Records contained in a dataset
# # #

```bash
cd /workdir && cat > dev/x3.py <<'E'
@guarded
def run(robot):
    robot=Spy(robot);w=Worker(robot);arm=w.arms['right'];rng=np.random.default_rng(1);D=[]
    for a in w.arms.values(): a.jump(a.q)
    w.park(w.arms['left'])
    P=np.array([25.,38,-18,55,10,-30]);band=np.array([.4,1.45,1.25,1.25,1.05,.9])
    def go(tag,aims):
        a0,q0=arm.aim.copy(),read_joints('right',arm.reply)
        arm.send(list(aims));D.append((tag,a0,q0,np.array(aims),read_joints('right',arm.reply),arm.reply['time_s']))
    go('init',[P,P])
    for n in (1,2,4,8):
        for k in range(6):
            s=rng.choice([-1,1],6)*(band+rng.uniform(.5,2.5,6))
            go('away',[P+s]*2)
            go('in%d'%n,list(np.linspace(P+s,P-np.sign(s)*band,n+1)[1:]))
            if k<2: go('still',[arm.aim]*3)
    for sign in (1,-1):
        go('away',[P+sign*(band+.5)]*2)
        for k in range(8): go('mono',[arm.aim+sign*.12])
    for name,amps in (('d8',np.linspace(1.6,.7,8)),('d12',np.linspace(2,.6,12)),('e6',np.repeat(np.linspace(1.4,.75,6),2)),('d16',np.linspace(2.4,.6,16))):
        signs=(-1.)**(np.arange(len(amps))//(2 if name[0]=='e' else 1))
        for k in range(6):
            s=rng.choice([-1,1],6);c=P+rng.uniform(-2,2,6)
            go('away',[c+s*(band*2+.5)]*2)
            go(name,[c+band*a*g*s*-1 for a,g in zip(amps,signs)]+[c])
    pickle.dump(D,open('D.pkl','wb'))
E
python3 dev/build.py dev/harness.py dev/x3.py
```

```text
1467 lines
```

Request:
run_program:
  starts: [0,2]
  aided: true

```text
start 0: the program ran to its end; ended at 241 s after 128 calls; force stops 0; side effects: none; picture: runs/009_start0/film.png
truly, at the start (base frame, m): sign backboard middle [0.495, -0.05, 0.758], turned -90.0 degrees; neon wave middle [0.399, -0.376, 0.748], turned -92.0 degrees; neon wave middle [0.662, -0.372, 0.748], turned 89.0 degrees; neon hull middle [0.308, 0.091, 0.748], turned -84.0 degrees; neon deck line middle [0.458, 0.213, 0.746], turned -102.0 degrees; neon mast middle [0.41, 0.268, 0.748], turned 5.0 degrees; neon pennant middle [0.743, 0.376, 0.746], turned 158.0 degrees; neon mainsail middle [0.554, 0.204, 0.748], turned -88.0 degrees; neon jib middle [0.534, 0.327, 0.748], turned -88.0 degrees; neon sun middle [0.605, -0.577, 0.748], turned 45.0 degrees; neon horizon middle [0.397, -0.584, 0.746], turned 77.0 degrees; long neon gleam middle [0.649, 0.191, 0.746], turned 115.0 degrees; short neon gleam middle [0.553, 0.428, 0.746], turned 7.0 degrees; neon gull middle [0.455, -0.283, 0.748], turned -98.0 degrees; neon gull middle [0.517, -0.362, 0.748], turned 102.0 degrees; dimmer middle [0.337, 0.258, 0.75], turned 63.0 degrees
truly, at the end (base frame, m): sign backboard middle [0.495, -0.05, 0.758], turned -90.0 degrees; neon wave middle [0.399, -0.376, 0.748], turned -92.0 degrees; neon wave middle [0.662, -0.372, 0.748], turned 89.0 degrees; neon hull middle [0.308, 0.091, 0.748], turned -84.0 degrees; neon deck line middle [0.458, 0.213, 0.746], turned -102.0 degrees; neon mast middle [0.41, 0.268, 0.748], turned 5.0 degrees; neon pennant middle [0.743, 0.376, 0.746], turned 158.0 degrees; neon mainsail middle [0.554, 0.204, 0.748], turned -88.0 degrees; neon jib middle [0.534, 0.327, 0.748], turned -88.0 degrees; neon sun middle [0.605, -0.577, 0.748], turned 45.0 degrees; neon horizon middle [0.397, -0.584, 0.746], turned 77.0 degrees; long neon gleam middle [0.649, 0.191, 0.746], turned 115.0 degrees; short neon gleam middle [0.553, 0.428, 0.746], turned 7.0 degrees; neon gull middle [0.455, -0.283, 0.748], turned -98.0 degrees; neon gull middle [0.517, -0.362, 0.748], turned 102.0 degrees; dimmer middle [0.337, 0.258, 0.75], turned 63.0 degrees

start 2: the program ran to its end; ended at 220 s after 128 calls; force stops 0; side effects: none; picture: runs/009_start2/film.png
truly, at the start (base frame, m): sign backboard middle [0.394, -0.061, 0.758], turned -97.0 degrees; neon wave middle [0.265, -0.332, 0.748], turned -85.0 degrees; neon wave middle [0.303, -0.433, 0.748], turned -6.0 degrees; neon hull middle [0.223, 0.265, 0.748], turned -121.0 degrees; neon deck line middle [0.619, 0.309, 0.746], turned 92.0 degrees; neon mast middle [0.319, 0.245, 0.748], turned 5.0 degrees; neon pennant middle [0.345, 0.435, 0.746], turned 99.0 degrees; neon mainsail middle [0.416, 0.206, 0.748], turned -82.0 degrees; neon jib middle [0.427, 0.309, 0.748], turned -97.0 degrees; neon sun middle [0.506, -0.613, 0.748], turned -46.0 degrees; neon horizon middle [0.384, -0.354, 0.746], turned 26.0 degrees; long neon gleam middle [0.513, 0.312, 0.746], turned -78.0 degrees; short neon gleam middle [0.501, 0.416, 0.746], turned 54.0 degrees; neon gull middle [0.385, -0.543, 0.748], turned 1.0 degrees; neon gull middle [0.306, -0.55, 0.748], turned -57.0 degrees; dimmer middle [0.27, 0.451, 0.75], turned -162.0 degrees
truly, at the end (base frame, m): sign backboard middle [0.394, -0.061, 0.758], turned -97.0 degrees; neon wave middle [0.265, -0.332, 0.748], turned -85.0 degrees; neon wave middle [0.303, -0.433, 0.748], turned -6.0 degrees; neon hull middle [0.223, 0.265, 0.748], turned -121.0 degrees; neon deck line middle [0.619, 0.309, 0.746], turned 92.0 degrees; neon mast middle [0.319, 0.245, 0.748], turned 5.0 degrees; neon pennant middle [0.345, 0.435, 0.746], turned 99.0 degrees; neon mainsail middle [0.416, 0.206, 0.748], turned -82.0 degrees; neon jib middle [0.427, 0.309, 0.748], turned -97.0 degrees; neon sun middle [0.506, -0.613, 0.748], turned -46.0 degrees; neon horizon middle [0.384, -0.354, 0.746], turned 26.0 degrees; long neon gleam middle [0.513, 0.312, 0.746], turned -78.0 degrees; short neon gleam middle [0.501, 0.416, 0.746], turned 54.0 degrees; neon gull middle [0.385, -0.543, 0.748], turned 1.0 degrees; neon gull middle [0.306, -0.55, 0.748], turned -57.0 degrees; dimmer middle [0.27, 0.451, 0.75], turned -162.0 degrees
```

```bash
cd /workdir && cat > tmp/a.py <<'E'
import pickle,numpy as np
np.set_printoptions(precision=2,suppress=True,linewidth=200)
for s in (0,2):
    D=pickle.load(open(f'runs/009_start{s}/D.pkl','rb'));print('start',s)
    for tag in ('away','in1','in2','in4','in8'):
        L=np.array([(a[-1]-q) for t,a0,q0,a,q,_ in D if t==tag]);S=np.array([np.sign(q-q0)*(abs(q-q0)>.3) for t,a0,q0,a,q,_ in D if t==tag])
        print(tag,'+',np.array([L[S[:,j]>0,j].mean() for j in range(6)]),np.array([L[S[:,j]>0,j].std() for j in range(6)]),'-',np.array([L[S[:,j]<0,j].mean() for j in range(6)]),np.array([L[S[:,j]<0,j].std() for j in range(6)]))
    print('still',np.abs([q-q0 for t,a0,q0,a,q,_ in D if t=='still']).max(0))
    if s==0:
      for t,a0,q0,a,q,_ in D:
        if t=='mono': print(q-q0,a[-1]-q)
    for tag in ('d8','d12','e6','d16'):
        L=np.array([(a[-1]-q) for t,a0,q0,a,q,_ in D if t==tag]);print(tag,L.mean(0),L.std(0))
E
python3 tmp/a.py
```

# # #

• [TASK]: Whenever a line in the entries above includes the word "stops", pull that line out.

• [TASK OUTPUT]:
start 0: the program ran to its end; ended at 241 s after 128 calls; force stops 0; side effects: none; picture: runs/009_start0/film.png
start 2: the program ran to its end; ended at 220 s after 128 calls; force stops 0; side effects: none; picture: runs/009_start2/film.png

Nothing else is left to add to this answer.